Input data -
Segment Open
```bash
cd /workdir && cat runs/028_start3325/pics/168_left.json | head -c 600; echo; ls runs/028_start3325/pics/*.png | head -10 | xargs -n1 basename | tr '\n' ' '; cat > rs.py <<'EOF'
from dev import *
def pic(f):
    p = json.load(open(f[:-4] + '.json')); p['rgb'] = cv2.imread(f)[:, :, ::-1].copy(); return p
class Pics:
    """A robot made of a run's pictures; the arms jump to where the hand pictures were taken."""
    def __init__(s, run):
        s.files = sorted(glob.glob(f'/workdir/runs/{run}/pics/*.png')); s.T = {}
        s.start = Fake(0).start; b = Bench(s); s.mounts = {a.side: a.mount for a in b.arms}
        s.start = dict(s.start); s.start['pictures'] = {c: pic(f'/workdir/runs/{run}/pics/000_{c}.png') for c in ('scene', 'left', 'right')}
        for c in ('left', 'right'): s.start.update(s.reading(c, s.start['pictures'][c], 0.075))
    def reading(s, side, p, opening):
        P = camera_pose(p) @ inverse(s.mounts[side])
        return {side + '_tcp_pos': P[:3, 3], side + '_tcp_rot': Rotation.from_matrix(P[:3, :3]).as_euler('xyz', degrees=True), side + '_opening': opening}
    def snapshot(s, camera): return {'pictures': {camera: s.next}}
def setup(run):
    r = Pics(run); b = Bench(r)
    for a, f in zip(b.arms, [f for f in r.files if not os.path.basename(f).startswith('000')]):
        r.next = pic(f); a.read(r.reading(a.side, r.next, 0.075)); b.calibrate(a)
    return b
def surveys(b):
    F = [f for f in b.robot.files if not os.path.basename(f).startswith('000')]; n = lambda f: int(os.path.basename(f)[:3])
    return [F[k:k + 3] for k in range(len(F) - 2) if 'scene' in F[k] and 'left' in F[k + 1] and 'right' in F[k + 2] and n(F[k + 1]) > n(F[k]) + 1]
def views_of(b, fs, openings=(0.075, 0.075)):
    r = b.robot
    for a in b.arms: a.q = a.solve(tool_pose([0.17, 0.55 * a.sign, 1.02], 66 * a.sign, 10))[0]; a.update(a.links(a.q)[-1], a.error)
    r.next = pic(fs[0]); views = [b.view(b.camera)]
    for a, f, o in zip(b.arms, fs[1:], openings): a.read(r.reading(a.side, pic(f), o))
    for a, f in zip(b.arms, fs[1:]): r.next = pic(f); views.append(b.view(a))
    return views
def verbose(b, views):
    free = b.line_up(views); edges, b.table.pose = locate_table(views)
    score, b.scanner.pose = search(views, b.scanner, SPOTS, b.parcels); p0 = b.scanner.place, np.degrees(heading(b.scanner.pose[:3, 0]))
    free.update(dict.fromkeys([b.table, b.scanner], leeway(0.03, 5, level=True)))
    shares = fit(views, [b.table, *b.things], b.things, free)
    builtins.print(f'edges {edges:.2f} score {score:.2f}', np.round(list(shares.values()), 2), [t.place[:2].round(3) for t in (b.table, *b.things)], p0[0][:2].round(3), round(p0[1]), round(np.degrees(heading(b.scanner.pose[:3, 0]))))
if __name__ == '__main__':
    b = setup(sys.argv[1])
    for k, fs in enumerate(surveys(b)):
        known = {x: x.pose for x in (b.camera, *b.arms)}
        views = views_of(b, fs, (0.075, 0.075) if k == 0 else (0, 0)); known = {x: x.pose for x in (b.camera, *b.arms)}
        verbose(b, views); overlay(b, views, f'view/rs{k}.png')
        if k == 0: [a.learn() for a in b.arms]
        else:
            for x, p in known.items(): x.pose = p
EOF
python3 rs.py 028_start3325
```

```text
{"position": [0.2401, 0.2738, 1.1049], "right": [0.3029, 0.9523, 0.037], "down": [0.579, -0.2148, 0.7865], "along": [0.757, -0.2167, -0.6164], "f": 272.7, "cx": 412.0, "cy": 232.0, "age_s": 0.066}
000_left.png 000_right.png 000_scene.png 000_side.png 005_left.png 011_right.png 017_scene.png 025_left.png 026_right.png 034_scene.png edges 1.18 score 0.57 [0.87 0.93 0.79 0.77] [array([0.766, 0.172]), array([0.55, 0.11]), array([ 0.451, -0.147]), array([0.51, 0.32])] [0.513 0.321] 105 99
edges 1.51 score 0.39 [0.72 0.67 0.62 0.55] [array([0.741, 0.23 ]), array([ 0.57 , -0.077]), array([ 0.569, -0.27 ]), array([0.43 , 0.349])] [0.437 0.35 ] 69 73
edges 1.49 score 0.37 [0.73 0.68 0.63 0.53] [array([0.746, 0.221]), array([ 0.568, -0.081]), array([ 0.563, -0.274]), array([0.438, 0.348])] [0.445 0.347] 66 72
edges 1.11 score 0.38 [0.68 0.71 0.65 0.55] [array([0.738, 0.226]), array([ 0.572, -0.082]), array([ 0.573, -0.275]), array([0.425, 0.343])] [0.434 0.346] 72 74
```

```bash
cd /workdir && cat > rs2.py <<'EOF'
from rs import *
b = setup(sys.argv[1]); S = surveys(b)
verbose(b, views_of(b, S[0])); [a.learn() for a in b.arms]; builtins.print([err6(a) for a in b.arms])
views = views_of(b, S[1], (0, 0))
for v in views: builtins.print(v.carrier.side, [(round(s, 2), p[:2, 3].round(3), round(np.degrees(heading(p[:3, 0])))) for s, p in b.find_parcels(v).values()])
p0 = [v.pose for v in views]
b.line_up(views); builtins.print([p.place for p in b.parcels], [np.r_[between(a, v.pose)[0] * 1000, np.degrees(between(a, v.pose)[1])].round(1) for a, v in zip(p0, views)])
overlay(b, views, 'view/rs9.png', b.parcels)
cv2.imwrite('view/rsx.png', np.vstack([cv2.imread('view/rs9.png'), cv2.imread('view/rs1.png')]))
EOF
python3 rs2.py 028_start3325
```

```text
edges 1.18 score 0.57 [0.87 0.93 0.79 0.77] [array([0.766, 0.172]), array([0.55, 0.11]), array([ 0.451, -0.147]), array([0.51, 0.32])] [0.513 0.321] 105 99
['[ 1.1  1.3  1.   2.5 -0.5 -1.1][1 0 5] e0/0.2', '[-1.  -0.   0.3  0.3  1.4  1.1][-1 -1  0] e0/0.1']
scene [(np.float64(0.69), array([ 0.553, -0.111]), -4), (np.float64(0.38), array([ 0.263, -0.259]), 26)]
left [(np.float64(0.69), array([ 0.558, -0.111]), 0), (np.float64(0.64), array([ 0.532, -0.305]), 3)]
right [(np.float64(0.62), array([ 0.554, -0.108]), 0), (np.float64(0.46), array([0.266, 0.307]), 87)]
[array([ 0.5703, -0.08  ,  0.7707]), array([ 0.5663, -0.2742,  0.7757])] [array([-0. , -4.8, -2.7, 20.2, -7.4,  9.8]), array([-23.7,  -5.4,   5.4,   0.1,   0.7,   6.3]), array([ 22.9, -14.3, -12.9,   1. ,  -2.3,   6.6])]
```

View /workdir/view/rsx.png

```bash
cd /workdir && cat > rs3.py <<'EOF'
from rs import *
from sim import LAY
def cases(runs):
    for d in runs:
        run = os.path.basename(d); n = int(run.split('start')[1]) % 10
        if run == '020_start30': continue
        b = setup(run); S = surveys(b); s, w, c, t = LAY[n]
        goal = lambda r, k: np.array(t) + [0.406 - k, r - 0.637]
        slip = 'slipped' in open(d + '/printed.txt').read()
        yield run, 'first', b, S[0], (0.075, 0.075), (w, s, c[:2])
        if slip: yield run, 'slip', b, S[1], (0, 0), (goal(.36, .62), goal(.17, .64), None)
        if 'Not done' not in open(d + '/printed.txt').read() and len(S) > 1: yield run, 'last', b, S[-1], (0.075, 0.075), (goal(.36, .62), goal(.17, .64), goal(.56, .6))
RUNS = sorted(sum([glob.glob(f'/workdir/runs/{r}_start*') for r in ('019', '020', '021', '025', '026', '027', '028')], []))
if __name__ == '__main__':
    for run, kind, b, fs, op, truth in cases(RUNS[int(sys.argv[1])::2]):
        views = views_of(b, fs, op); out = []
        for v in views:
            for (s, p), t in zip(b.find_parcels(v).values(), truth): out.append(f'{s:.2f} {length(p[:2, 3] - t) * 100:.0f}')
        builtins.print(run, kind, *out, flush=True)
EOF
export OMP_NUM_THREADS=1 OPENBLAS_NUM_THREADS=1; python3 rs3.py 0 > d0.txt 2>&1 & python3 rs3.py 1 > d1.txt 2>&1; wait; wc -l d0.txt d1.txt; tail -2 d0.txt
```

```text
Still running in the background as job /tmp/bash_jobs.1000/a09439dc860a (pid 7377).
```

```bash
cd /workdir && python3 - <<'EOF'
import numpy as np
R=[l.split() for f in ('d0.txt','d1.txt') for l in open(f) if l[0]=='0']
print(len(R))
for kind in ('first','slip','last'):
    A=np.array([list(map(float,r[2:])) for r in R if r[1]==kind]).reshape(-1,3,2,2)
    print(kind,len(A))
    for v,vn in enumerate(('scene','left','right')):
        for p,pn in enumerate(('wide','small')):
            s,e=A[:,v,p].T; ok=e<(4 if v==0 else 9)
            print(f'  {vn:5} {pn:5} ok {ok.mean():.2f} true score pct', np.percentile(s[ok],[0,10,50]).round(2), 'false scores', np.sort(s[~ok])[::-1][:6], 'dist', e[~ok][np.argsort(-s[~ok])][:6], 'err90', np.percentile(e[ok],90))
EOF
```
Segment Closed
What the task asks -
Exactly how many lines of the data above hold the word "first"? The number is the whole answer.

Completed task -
2